First of all, grab the two programs above. Install them on your computer and make sure they work by opening and playing around with the buttons. If you don't get any errors, they work.
Next, start thinking about what your banner is going to look like. I know you don't have the skills yet to create it, but so what? I'm not the president, but I still know what I'd do if I got into office. Sketch it out. Use arrows to show the motion you want. Create a sort of storyboard of your idea. But keep it simple. The more animation cells, the more bytes this will take up and the slower it will be to load and run. If your banner doesn't run, then no one will see it anyway. Show your idea to a couple of people. See what they think. This little image will be your site's welcome mat. It had better be nice or why would anyone come? Get feedback on it. Creating a banner for your site should not be something you throw together in an hour or so. It should be given some thought. It is your representative in the real world.

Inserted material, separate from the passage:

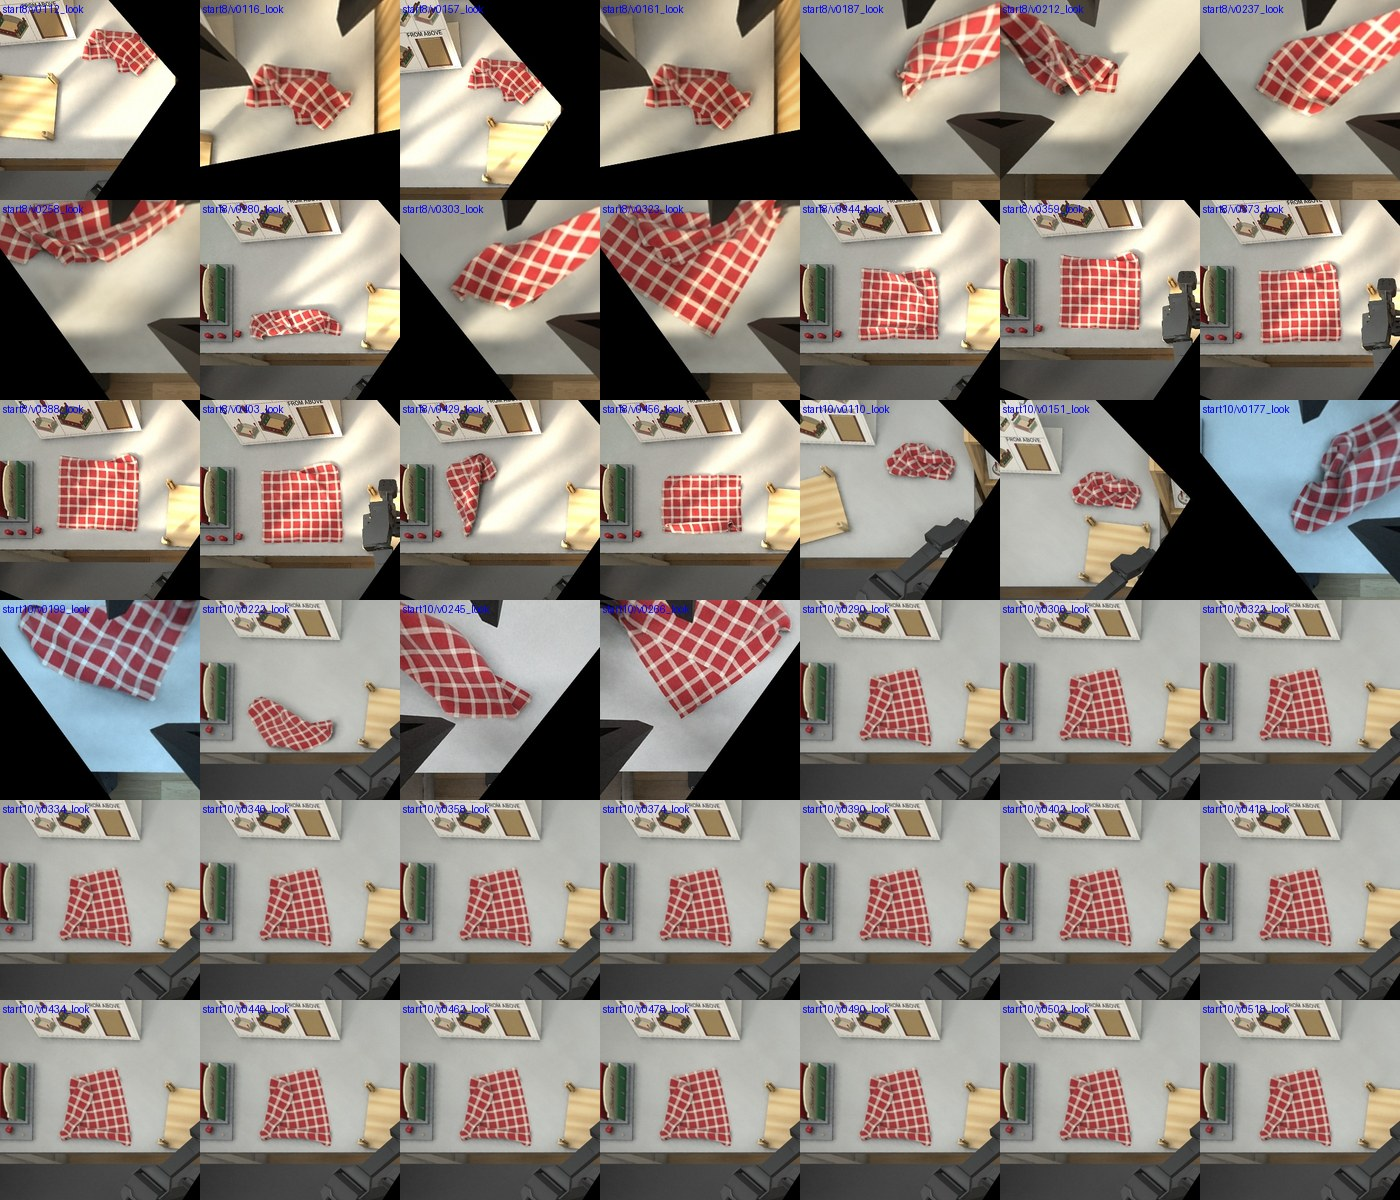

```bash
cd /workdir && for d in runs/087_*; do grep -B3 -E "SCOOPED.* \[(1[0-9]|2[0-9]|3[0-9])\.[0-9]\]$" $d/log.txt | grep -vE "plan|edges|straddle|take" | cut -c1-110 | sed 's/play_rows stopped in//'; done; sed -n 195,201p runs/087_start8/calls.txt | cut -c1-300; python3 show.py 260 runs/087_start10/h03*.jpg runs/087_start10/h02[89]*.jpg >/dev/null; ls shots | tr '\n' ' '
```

Think about your site. What is good about it? Why should people come? Ask yourself what is so darn wonderful about your site that someone should take time out of their busy life and come see it?! Whatever you land upon, that's what your banner should say, either in text or images.
And speaking of text, what will your banner say? The text will need to be very short. There are only 10 words on this banner (including those on the ticket). Plus, this banner rotates fully in just under six seconds. That's not a lot of time to read things over. So make your text big, exciting, and a very quick read.